Hyperthermophilic organisms require specific mechanisms inducing positive supercoiling to counteract the denaturing effect of their growth temperature (Valenti et al. 2011). Indeed, several lines of evidence suggest that DNA is more positive in (hyper)thermophilic archaea as compared with mesophiles: several plasmids from different hyperthermophilic strains were found in relaxed to positively supercoiled form (Forterre et al. 1996; Charbonnier and Forterre 1994). In addition, all hyperthermophiles invariably possess the DNA topoisomerase reverse gyrase, which is the only hyperthermophilic specific able to introduce positive supercoils in DNA (Brochier-Armanet and Forterre 2006). In addition to reverse gyrase, it is reported the presence in hyperthermophiles of DNA-binding proteins able to induce both positive and negative supercoiling (Napoli et al. 2001;Xue et al. 2000; Bell et al.2002). These evidences are bringing out a complex picture concerning the genome topology of these organisms. In addition, (hyper)thermophilic archaea belonging to the subdomain Euryarchaeota contain tetrameric eukaryoticlike histones, which wrap DNA into positive supercoils at high salt concentrations, but into negative supercoils in low salt conditions (Musgrave 1991, 2000).

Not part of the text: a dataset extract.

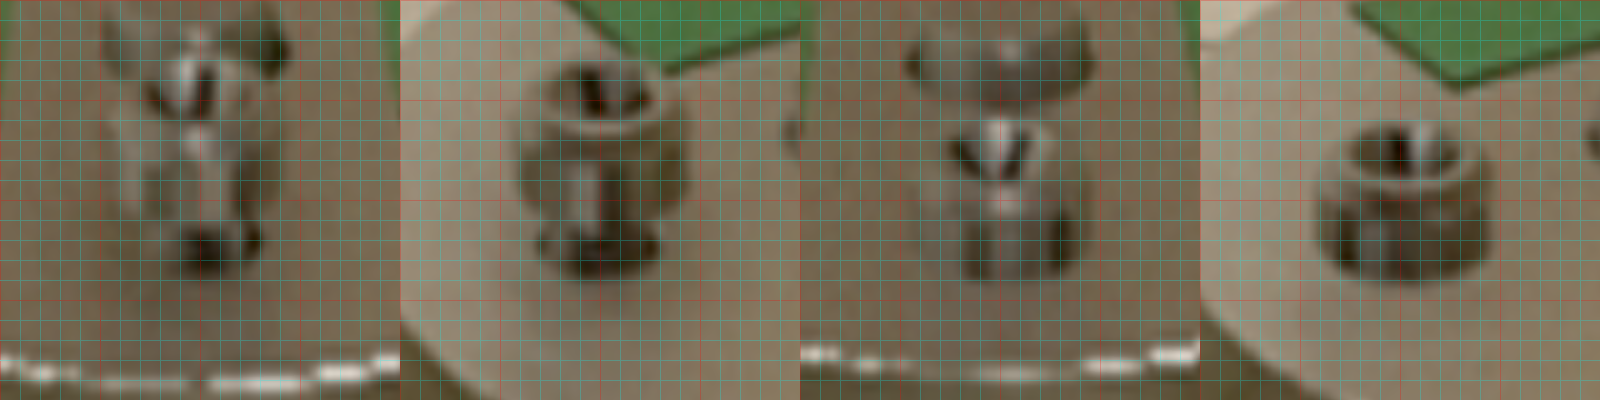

In this context the possibility to perform AFM analyses on positively supercoiled DNA at the larger scales (several tens of kilo base pairs) can give elucidation on the complex genomic situation in hyperthermophiles and can highlight the link between the nanomechanical properties of nucleoprotein complexes and the protein regulatory function as already seen for negatively supercoiled DNA.